The methods and apparatus described above have been successfully utilized for reducing casing string drag and eliminating the need for expensive heavy casing joints when placing a casing string in a horizontal wellbore. There are, however, potential risks associated with placement in the well of casing strings having buoyancy chambers therein. If the buoyancy chamber develops a leak or catastrophically fails and thus collapses, the fluid column in the wellbore will drop dramatically, as fluid in the wellbore moves to occupy the space originally filled by the buoyancy chamber. A loss of hydrostatic head will accompany the drop in fluid level. Such a loss in hydrostatic head can result in a severe well control situation and can cause loss of the control of the well, which is both dangerous and costly. Thus, there is a need for a method and apparatus for maintaining a fluid column in an annulus between a first casing string installed in a well and a second casing string being placed therethrough, when a potential for a drop in fluid level in the well exists.

The present invention provides an improved method and apparatus for maintaining a fluid column in an annulus between a first casing cemented in a well and a second casing being lowered therethrough. The apparatus of the present invention comprises a fluid column support, or fluid column seal disposed about and movable with the second casing. The fluid column support will engage the first casing cemented in the well. The fluid column support will allow flow upwardly in the annulus between the second casing and the first casing cemented in the well, but will prevent downward flow so that a column of fluid is supported in the annulus by the fluid column support. Because a fluid column is supported in the annulus, hydrostatic pressure can be maintained in the well in situations where a fluid level below the fluid column support drops in the well.

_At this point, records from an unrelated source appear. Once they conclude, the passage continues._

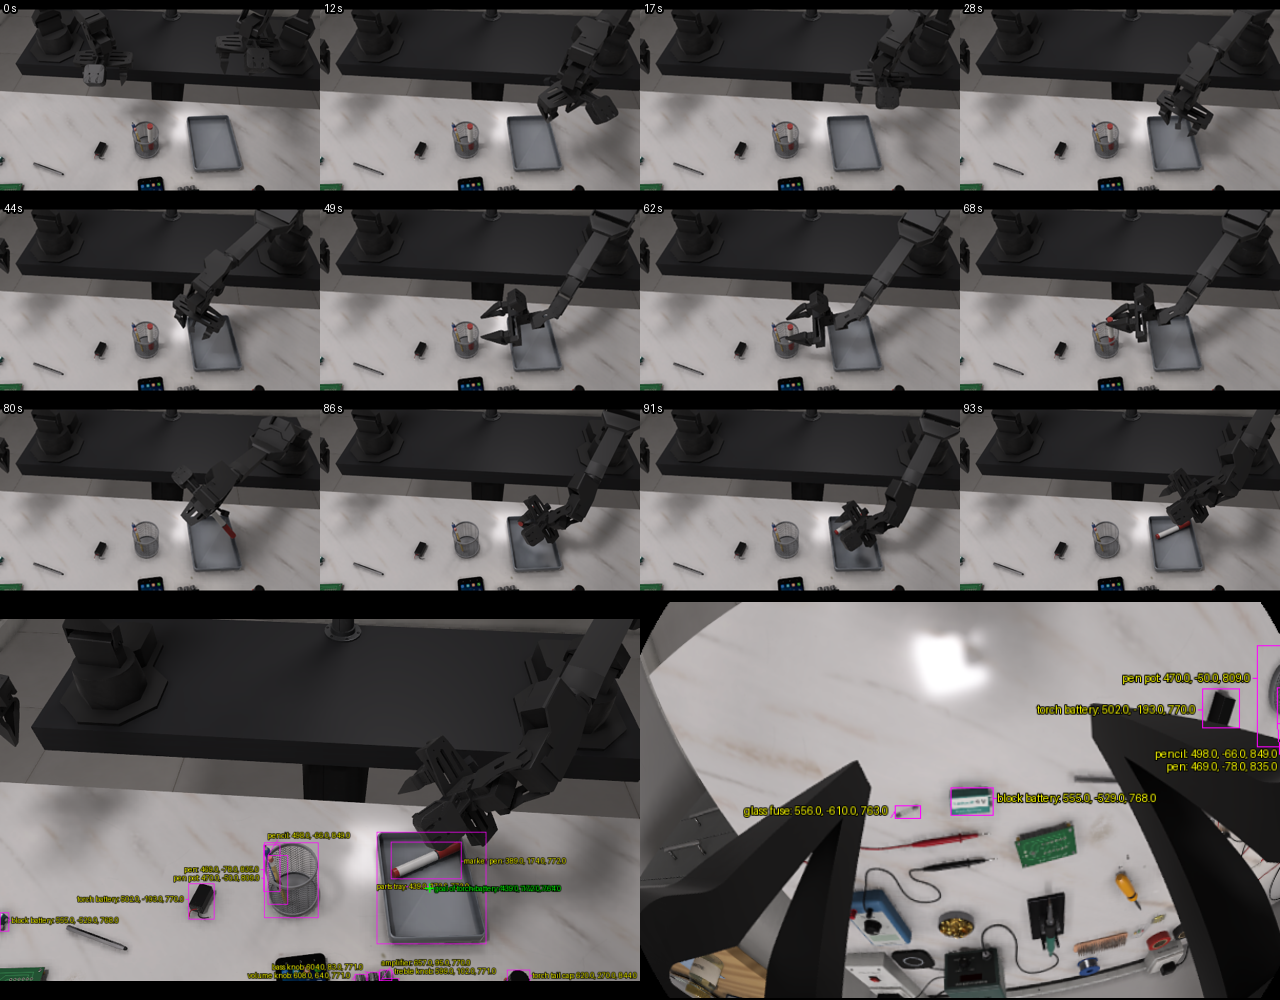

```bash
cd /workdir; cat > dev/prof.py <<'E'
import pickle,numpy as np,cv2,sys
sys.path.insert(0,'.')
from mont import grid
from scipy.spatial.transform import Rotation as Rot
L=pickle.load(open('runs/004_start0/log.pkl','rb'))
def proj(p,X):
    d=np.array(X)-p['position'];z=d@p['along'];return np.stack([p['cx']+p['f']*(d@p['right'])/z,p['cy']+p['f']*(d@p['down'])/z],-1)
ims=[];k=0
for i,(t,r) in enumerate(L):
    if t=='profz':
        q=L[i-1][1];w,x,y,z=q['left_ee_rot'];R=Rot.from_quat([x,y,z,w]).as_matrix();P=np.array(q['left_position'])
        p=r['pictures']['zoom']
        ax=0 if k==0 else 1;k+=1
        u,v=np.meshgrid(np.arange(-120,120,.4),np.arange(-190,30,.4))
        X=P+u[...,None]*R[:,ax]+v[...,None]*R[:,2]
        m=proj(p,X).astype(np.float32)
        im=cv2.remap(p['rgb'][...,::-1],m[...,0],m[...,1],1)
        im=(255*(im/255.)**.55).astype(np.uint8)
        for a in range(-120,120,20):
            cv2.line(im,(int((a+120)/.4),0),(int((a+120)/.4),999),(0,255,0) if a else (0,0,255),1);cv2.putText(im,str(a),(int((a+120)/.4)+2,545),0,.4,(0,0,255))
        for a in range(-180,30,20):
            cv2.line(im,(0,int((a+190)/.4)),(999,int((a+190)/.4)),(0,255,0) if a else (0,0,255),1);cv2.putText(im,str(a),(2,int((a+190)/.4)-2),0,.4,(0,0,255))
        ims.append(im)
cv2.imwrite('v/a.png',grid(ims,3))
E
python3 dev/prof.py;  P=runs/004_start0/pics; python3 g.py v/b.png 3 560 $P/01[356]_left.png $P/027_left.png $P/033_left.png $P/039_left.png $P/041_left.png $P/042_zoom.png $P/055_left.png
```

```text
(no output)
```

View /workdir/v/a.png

For example, the second casing may comprise a second casing being placed in a deviated well. The second casing may therefore include a float shoe at a lower end thereof and a float collar connected in the second casing above the float shoe. Connected casing joints between the float shoe and float collar may be filled with air or other compressible fluid to define a buoyancy chamber in the second casing.

The fluid column support is disposed about and movable with the second casing and will engage the first casing so that if the fluid level in the well below the fluid column support drops for any reason, such as for example a failure of the buoyancy chamber such that drilling fluid or other fluid in the well moves to occupy the space previously occupied by the buoyancy chamber, a column of fluid will be maintained in the annulus. There are preferably a plurality of fluid column supports spaced at intervals along the second casing. Because at least one of the plurality of seals disposed about the second casing will always be in engagement with the first casing as the second casing is being lowered therethrough to a desired location in the well, a column of fluid will always be supported in the annulus if the fluid level in the well below the engaged fluid column support drops for any reason, such as a failure of the buoyancy chamber.

The present invention thus provides a method and apparatus for maintaining a column of fluid in an annulus between a casing cemented in a wellbore and a second casing being lowered therethrough, and for retaining hydrostatic pressure in the well if the fluid level in the well below the supported column of fluid drops for any reason.

FIGS. 1A & 1B show a cross-sectional view of the apparatus of the present invention being lowered into a wellbore.

FIG. 2 shows the apparatus of the present invention in a horizontal wellbore.

FIG. 3 shows a cross-sectional view of a portion of the second casing with fluid column supports of the present invention thereon.

FIG. 4 is a close-up, cross-sectional view of the fluid column supports of the present invention.

FIG. 5 is a cross-sectional view of the fluid column supports of the present invention used with a stage tool.

FIG. 6 is a cross-sectional view of the embodiment of FIG. 5 showing a displacement plug passing therethrough.

FIG. 7 shows an enlarged view of a portion of a baffle assembly.

FIG. 8 is an enlarged cross-sectional view of a baffle assembly.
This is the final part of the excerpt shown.